Rachel Reeves told the Commons: "At the weekend the Chancellor was asked about fuel poverty and he didn't even know the numbers.
"It is shameful that he doesn't, because when Martin Lewis predicts that 10 million people could be pushed into fuel poverty the Chancellor should sit up and listen."
She added: "We know that pensions and social security are not going to keep up with inflation. Pensioners and those on social security are being given a real-terms cut in their incomes.
"So, what analysis has the Chancellor done of the impact of benefits being up-rated by less than inflation? How many more children and pensioners will drift into poverty because of this government?"
Food banks and charities have been reporting surges in cries for help.
Gareth McNab, director of external affairs at Christians Against Poverty, said Mr Sunak has left “a glaring hole in terms of an opportunity to provide a longer-term fix to make sure the social security system is linked to the real costs people face”.
Here are the key points from Chancellor Rishi Sunak's Spring Statement:
- Mr Sunak said by the end of the current Parliament in 2024, the Government would cut the basic rate of income tax from 20p in the pound to 19p which he said was “fully costed and fully paid for in the plans announced today”.
- The Chancellor said he would “stand by” households, and announced fuel duty would be cut by 5p per litre for a year up until March 2023.
- Mr Sunak said that “thanks to Brexit” he was able to remove VAT on materials such as solar panels, heat pumps or insulation to help bring down energy costs, as well as on wind and water turbines.
- He also said he is doubling the Household Support Fund to £1 billion “to do more to help our most vulnerable households with rising costs”.
- The Chancellor said he would publish a “tax plan” as he announced the national insurance contributions (Nics) threshold would rise by £3,000.
- Hoping to prompt a new “culture of enterprise”, Mr Sunak said there would be tax cuts “on business investment and innovation with final decisions to be announced in the autumn Budget”.
- The employment allowance for small businesses will rise to £5000, the Chancellor said.
- He told the Commons that The Office for Budget Responsibility has downgraded the growth forecast for this year to 3.8pc.
- But Mr Sunak said downgraded growth forecasts had “not affected our strong jobs performance” as he said unemployment was back to levels seen before the pandemic.
- The Government is “meeting all our fiscal rules”, Mr Sunak said, but he added the nation must prepare for “the economy and public finances to worsen, potentially significantly” because of the impacts of Russia’s invasion of Ukraine.
- The cost of borrowing is set to continue to rise.
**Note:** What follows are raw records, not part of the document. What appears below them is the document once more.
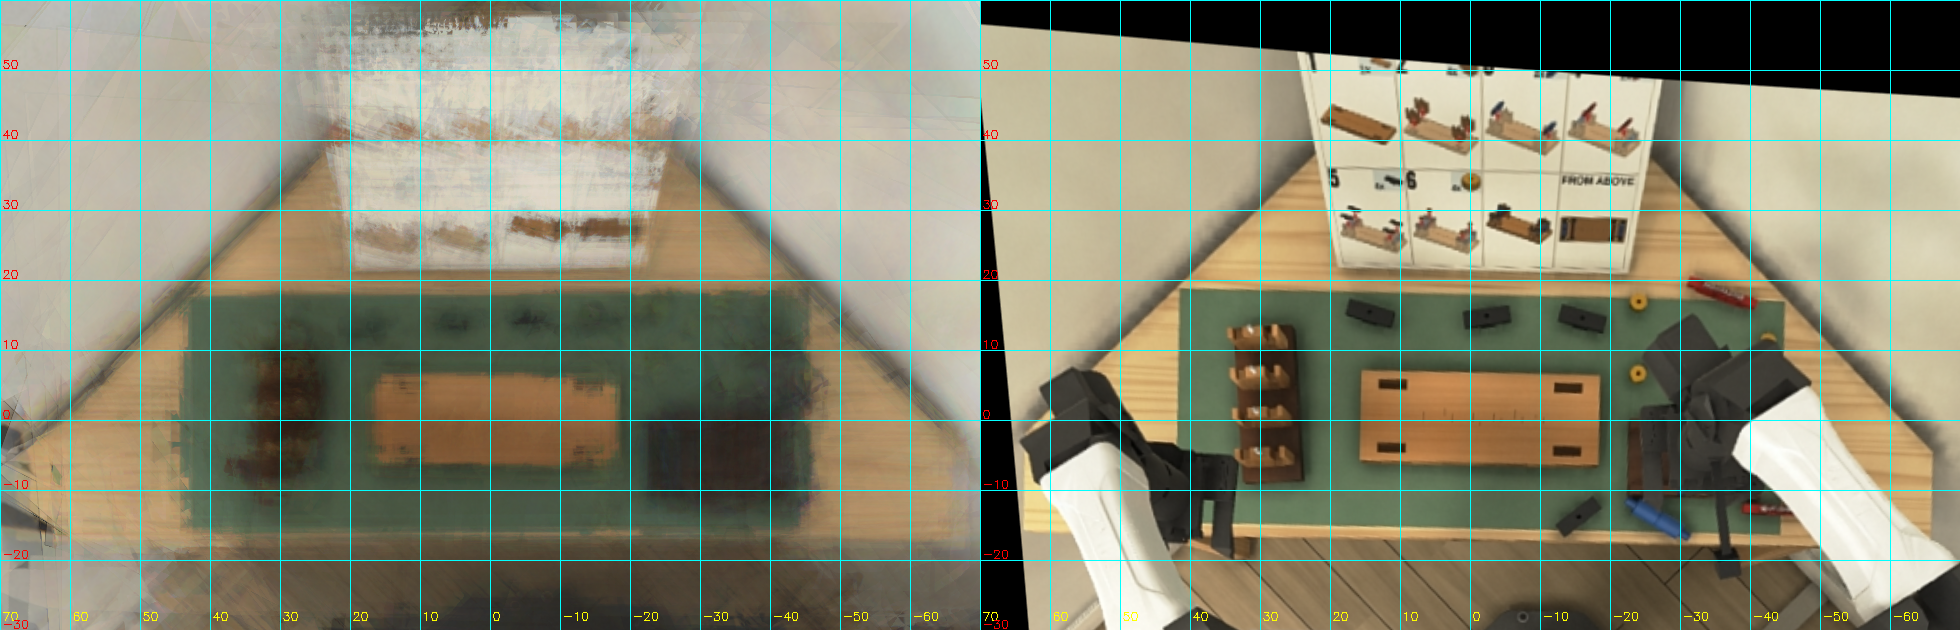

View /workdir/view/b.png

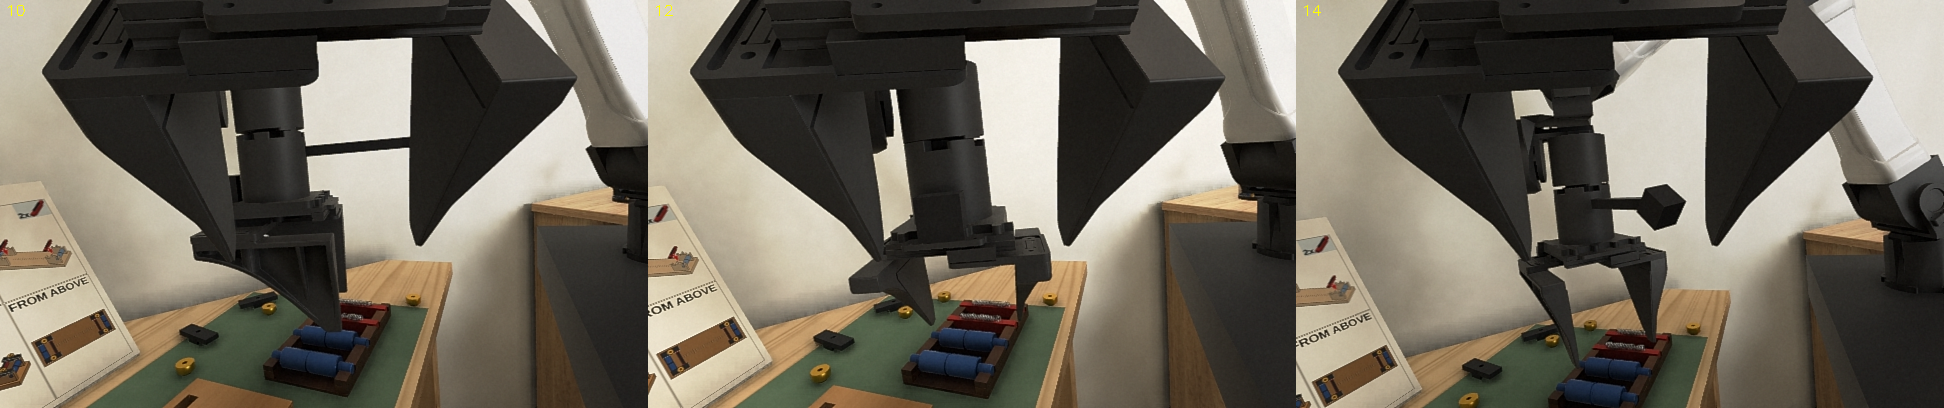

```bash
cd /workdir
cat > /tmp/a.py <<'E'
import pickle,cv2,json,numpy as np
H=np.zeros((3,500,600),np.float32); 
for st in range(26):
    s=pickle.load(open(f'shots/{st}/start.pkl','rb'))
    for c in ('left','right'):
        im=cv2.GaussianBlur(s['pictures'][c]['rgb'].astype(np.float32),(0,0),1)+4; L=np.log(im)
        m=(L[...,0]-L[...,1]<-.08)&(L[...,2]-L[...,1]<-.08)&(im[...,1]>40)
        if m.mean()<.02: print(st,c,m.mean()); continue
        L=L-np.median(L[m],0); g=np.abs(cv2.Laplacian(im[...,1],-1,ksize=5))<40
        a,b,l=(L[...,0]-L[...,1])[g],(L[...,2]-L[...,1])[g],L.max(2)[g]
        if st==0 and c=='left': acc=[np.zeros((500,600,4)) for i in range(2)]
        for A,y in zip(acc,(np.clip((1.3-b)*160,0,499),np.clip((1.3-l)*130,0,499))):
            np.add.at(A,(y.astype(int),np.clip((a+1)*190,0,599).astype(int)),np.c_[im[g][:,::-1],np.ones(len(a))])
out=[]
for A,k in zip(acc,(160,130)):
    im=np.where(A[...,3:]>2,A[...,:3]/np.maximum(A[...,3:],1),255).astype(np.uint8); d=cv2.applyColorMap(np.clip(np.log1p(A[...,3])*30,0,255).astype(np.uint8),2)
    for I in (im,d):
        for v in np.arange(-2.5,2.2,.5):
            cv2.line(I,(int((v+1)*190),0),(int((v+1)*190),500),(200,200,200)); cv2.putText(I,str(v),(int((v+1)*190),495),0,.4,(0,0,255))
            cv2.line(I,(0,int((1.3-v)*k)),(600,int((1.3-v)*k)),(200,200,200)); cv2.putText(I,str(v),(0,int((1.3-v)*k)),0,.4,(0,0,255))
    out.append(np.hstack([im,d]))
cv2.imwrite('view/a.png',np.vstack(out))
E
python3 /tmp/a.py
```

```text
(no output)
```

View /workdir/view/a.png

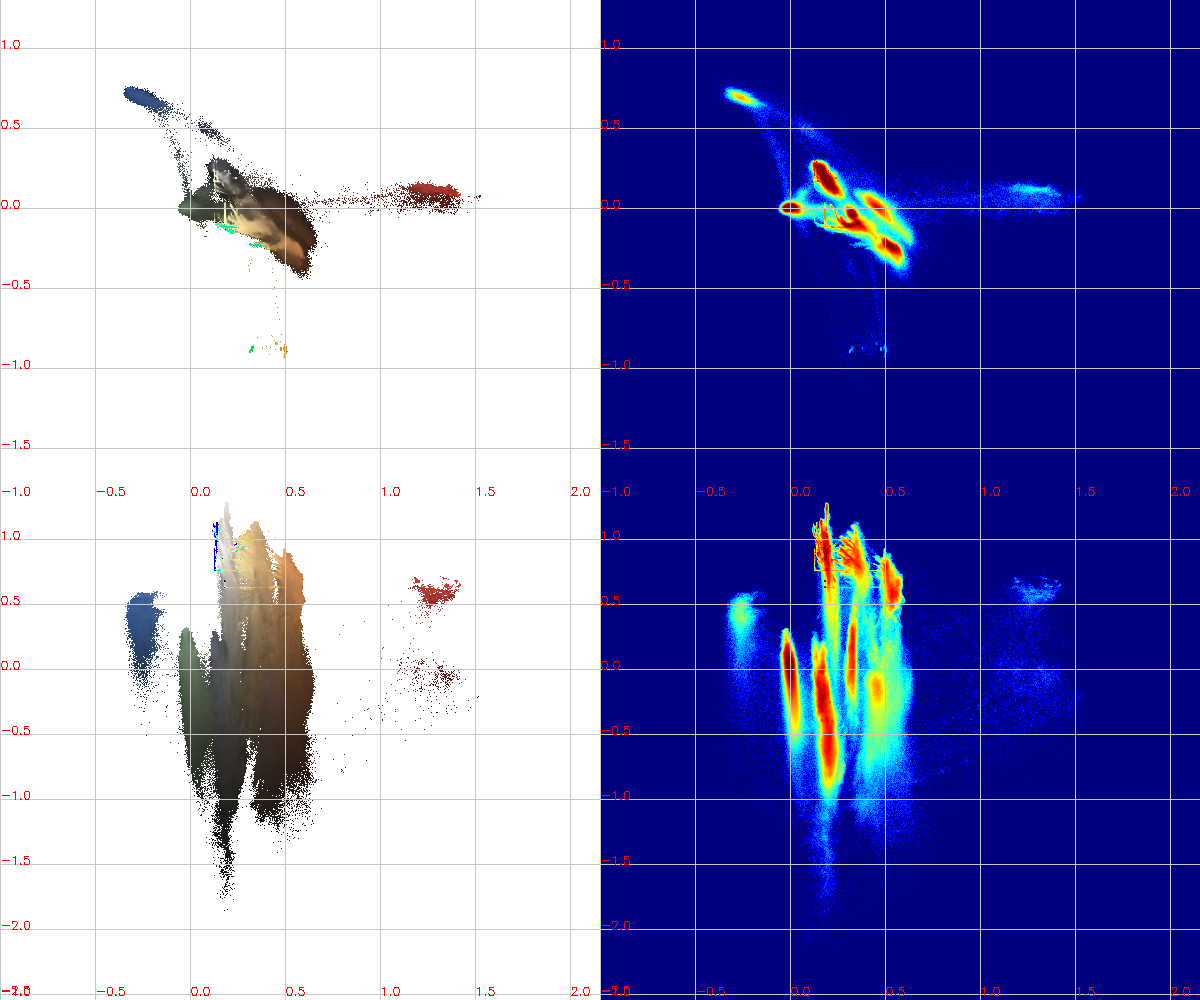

The Chancellor said £83 billion will be spent on debt interest, “the highest on record and almost four times the amount we spent last year”.
- Mr Sunak said underlying debt is expected to fall steadily from 83.5pc of GDP in 2022/23 to 79.8pc in 2026/27. He added borrowing as a percentage of GDP is 5.4pc this year, 3.9pc next year, then 1.9pc, 1.3pc, 1.2pc and 1.1pc in the following years.